Responses ranged from tepid to hostile.
In addition to Trump’s regular criticism of NATO, the United States and the EU are fiercely at odds over the Iran nuclear deal, which Trump has pulled out of.
Washington has restored harsh sanctions on Tehran, while America’s main European allies are doing their best to preserve the deal and find ways to go around US sanctions.
Washington and Brussels are also engaged in sometimes vicious negotiations about trade as well as US sanctions on European steel on the grounds of “national security,’’ whereas the Europeans do not see themselves as a national security threat to the United States.
The Trump administration is also threatening new tariffs on imported cars, all in an effort to reduce the US trade deficit with the EU.
And Washington has sharply criticized Germany for supporting the Nordstream II, a gas pipeline from Russia to Germany that is now under construction.
Pompeo’s challenge to the EU was a surprisingly undiplomatic comment from America’s chief diplomat, making some European officials wonder what the US response would be if a European foreign minister or the bloc’s chief diplomat, Federica Mogherini, criticized the fissures in the United States in a public speech in Washington.
A spokesman for the EU refuted the claim that the bloc and its administrators fail the member states and their people.
Margaritis Schinas, chief spokesman of the European Commission, the bloc’s executive arm, explained its governing structure and system of popular elections, adding pointedly, “I’m simplifying for those who do not know us.’’

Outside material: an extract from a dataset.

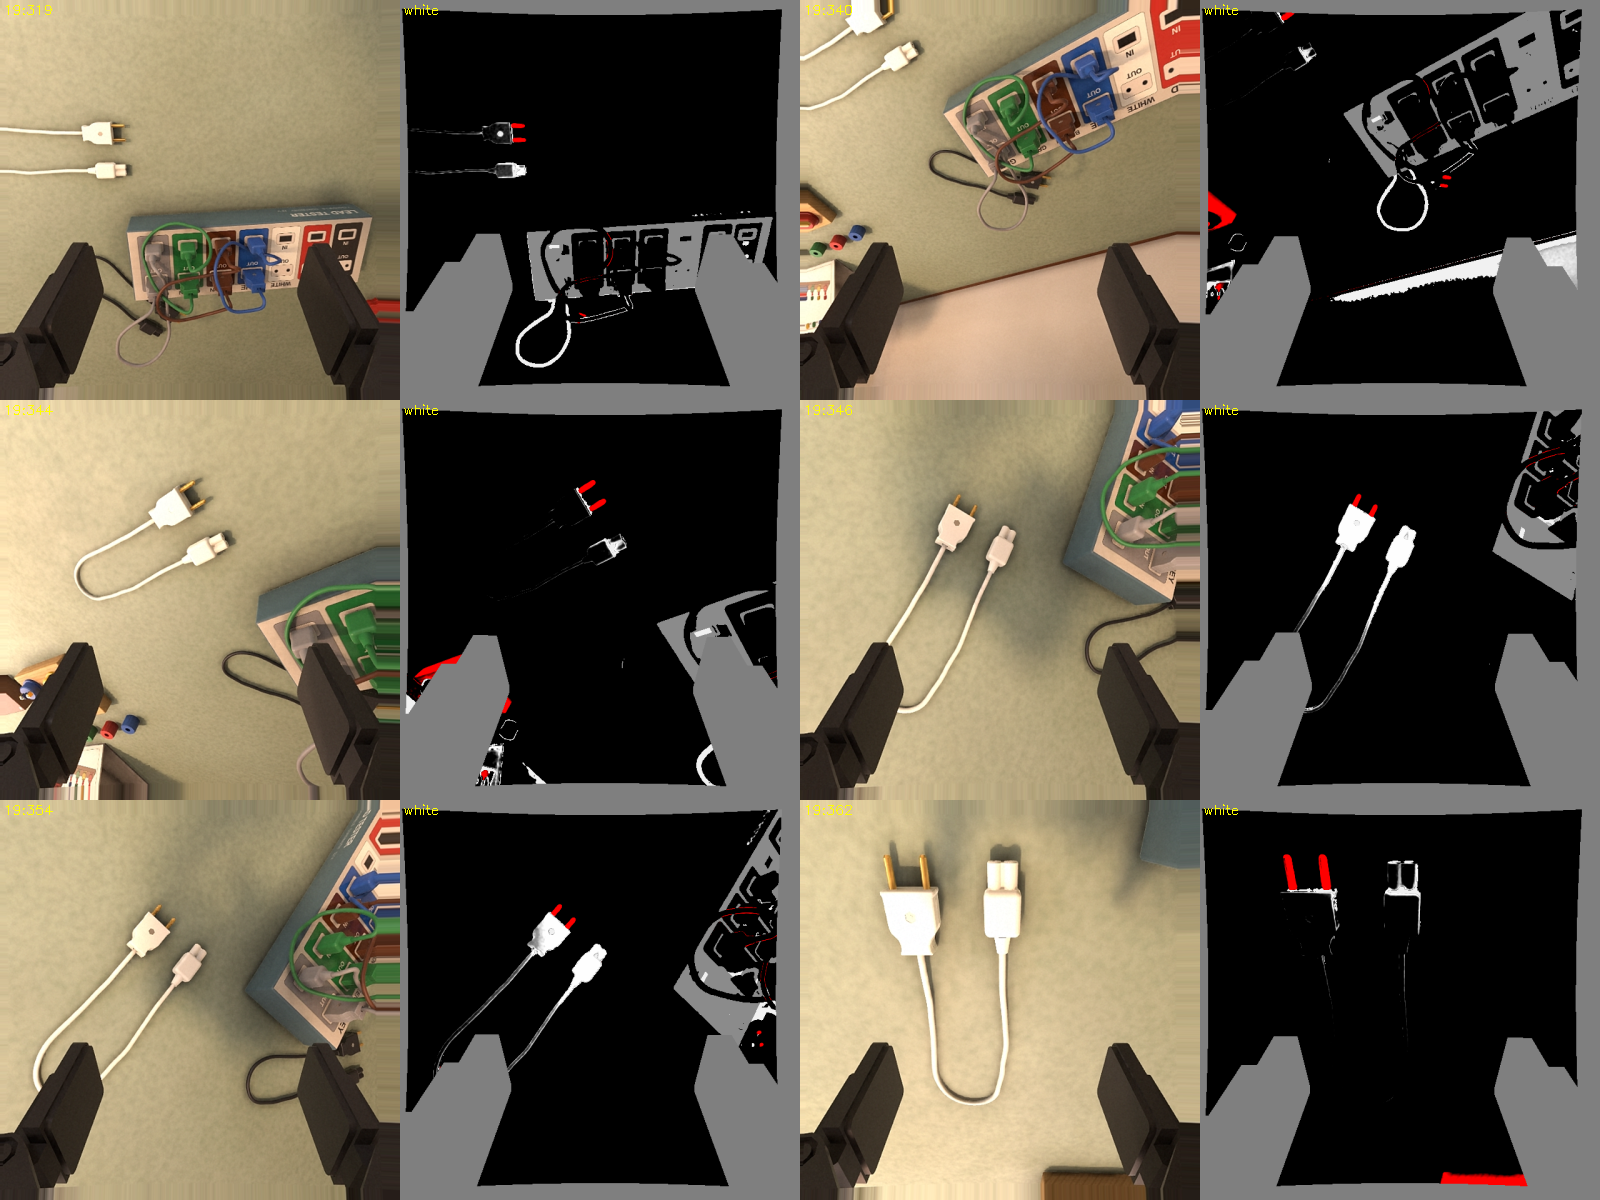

“That’s how it works, OK?’’ Schinas said, throwing his hands in the air. “So for those people who come to Brussels and coin an opinion without knowing how our system works, that’s how our system works, and that’s our reply.’’
Ian Lesser, director of the Brussels office of the German Marshall Fund of the United States, which organized the event, said, “Clearly this was a speech intended to signal that multilateralism wasn’t dead; it simply needed to be revived. There may be a sharp debate about how he suggested to do that. But all in all I don’t think it was a destructive message about multilateralism per se.’’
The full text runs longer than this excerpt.